The interesting thing however isn’t that part of it, which to me looks like science. Instead, it seems that the crowd doing this work isn’t talking to the atmospheric or oceanic specialists. The atmosphere people seem to think that CO2 lives in the atmosphere for a while and then it’s absorbed by the oceans. The oceanic specialists know this and then say that oceans emit CO2 as they warm. This is not really in any dispute. Good science being done.

The interesting bit is that for an oceanic sink to work, it’s emitting first what came in last. (In software we call this Last In First Out.) Think about that. When the oceans warm, they emit the CO2 collected during the victorian era, from P-51 Mustangs in the 40’s, and so on, which is added to the atmosphere. Somehow I doubt the oceans have magical ways to emit only the natural isotope ratio CO2. That means earlier emissions are being absorbed and then re-emitted. Fossil fuel ratio or otherwise.

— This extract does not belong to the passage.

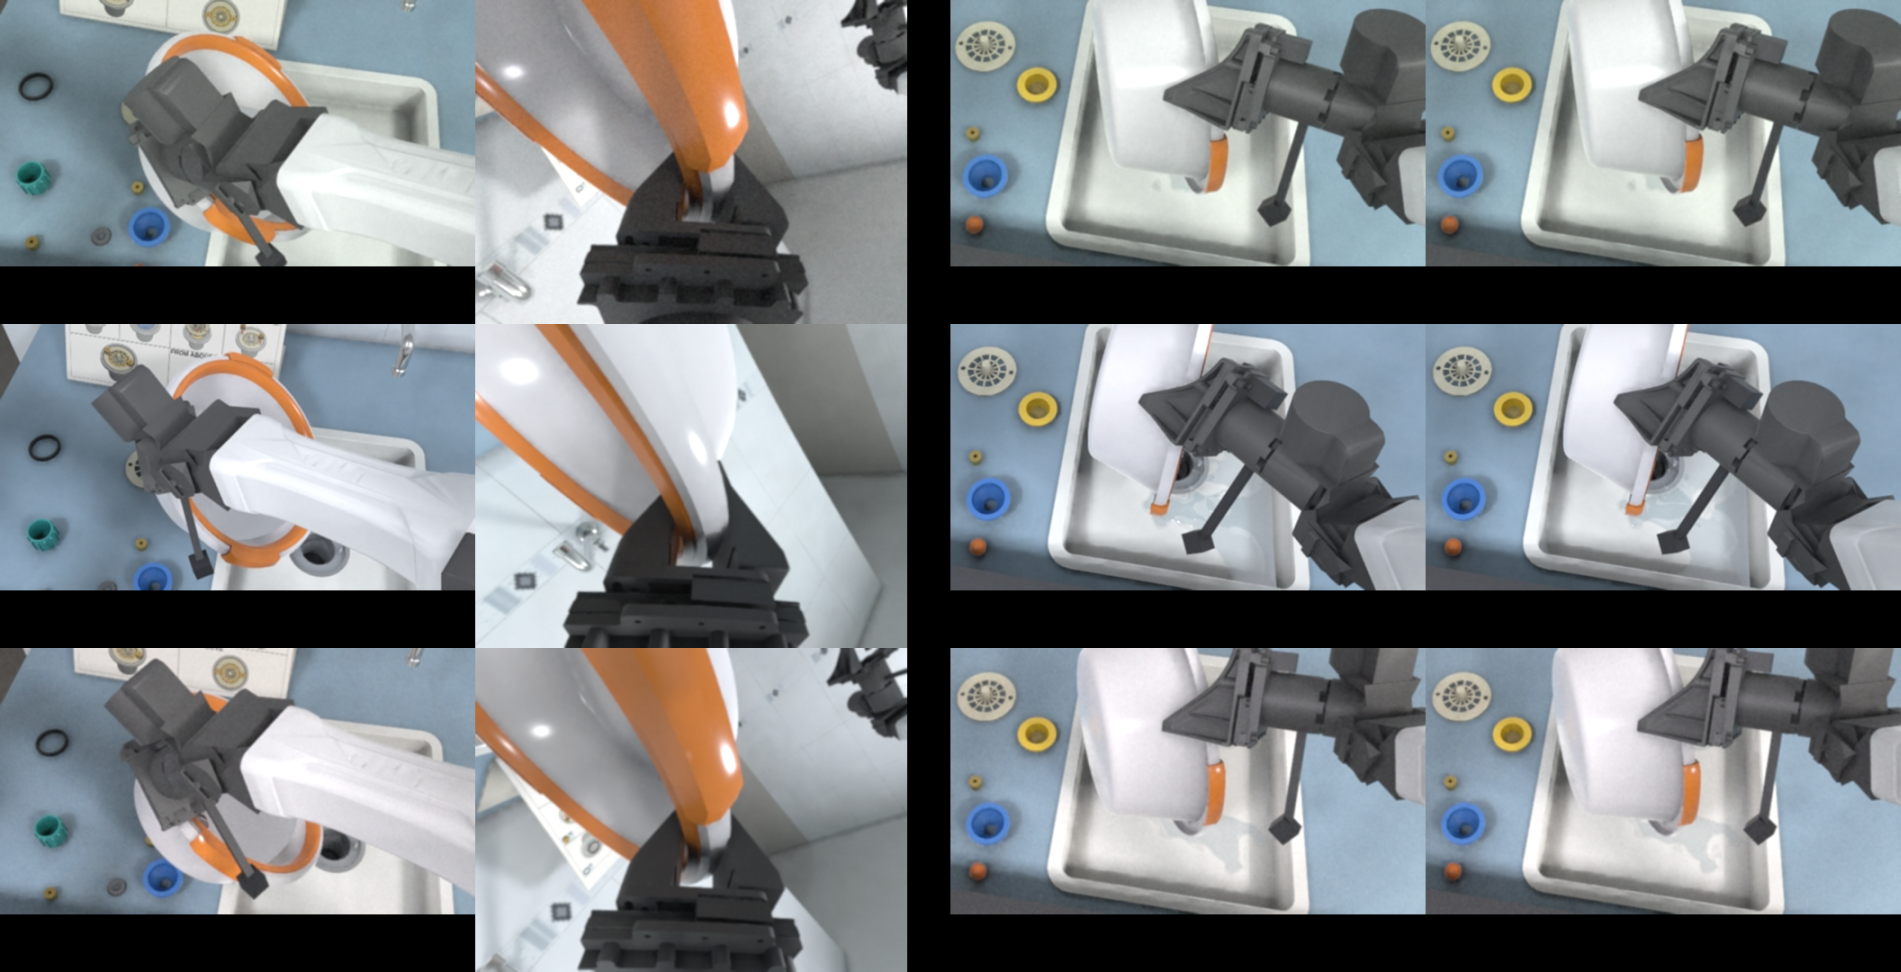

I’m thinking that what CO2 specialists are measuring re ratios isn’t merely current emissions, but rather the sum total of the contributions of mankind via fossil fuels. OK, so maybe not the total, but certainly a mixture of current and past emissions, enough to make it impossible to determine which is which.

I’ve posited this on a number of climate specialty sites and still no answer. It could be that this is a stupid question, and it could be that this isn’t a comfortable one. I’m guessing that since usually the climate sites are usually pretty good about answering stuff, this observation is probably one that nobody’s considered.